MDH analyzed 16 reports for law enforcement stakeholders to improve the continuum of care for mental health services and crisis response systems across the state, ease of access to substance use disorder treatment, and access to care. focused on improving.

“Key recommendations from these reports suggest increasing treatment resources in leading correctional facilities, including access to diversion programs and substance use disorder treatment, and increasing forensic services and hospital bed capacity. “There are,” Fisher said.

MDH made recommendations to address behavioral health workforce development, infrastructure, and coordination, noting the lack of health care providers trained to treat co-occurring disorders, as well as the lack of social workers and substance use disorder providers. Based on 12 reports. . Additionally, the report notes high turnover among behavioral health workers, which can be attributed to burnout and non-competitive pay. Recommendations include increasing recruitment and retention efforts for psychiatrists and nurses, especially in rural areas.

MDH analyzed six reports related to behavioral health care, identifying the need for increased spending in specific areas of the behavioral health care system, such as psychiatric rehabilitation programs, and the creation of new residential substance use disorder benefits. focused on the need for.

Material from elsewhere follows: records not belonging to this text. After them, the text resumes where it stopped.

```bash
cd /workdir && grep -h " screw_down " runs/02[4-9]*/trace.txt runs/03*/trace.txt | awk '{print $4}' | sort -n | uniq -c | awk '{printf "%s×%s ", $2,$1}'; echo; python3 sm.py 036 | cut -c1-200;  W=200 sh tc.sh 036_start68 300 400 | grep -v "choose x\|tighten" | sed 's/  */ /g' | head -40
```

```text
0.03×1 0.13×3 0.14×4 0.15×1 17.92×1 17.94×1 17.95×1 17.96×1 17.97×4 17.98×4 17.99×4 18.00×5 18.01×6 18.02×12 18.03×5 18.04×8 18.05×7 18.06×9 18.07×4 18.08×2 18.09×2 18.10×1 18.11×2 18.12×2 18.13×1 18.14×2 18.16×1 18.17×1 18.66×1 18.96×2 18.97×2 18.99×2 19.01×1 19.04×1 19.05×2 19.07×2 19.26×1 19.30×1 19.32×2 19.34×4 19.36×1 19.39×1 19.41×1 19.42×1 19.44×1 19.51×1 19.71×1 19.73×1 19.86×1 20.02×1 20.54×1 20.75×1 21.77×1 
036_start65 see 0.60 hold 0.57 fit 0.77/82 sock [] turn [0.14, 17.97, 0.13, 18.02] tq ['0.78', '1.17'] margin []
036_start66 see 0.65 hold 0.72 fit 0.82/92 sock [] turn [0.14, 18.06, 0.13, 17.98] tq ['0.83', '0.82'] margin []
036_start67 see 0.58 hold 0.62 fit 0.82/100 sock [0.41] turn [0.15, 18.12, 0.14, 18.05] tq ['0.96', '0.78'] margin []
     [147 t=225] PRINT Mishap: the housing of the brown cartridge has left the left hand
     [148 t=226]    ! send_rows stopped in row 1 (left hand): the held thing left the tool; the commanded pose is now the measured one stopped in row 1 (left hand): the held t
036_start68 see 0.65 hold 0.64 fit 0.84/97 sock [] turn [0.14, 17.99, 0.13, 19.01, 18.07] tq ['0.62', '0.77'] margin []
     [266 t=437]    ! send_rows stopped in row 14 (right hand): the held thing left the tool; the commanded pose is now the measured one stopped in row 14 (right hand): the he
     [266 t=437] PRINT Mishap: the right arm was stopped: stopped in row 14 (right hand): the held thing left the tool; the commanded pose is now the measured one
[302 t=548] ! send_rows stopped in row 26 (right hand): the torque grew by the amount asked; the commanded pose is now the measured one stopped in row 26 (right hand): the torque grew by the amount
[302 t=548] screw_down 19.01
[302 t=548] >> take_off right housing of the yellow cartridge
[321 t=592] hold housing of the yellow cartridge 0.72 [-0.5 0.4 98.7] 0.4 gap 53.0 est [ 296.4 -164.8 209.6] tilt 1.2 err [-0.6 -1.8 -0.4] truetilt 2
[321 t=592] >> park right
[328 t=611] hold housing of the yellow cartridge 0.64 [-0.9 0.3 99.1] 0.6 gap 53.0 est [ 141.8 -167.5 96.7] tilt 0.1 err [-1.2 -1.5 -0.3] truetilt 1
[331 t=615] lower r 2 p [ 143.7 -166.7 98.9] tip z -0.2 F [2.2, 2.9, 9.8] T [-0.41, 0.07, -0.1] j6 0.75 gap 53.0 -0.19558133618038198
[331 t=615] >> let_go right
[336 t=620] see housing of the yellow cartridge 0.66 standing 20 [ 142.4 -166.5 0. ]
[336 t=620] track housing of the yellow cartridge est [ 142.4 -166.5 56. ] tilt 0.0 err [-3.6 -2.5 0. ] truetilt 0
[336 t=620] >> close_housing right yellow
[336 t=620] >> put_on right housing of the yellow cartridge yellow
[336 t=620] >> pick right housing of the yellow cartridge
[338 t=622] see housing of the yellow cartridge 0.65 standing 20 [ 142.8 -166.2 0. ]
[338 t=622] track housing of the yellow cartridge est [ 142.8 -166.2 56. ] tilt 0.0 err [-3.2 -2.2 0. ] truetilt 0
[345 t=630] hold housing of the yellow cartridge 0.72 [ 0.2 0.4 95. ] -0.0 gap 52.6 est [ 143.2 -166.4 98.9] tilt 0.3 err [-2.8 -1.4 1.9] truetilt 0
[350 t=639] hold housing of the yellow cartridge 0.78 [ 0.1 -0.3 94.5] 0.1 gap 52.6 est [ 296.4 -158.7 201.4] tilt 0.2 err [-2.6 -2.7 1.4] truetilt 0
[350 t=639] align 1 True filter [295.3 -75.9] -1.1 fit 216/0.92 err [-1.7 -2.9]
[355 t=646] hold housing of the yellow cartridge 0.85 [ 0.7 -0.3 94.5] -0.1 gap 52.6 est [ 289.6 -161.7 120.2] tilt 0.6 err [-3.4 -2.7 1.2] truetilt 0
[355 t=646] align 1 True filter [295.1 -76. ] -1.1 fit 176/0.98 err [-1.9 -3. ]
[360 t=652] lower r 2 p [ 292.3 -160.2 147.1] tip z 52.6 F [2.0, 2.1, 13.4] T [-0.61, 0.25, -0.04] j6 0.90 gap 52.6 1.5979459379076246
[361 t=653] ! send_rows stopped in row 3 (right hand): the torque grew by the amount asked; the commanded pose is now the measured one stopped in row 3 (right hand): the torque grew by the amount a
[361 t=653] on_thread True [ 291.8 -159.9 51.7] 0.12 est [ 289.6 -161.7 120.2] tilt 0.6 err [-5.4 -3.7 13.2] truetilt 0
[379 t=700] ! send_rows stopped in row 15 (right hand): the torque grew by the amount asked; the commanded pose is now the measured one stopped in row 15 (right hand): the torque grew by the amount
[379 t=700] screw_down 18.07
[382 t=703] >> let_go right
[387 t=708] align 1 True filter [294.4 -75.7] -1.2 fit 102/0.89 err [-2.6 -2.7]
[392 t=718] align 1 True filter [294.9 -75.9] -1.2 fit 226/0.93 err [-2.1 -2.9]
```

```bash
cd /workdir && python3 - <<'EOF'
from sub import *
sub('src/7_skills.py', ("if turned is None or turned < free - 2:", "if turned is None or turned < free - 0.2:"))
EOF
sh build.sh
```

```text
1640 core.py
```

“Recommendations from these reports focused on cost-containment strategies for psychiatric rehabilitation programs, along with related recommendations for the public behavioral health system,” Fisher said.

The four working groups have met once since the committee's first meeting. Each workgroup has prepared a report based on the information shared at the first committee meeting and will meet again on December 18 to discuss future work in more detail.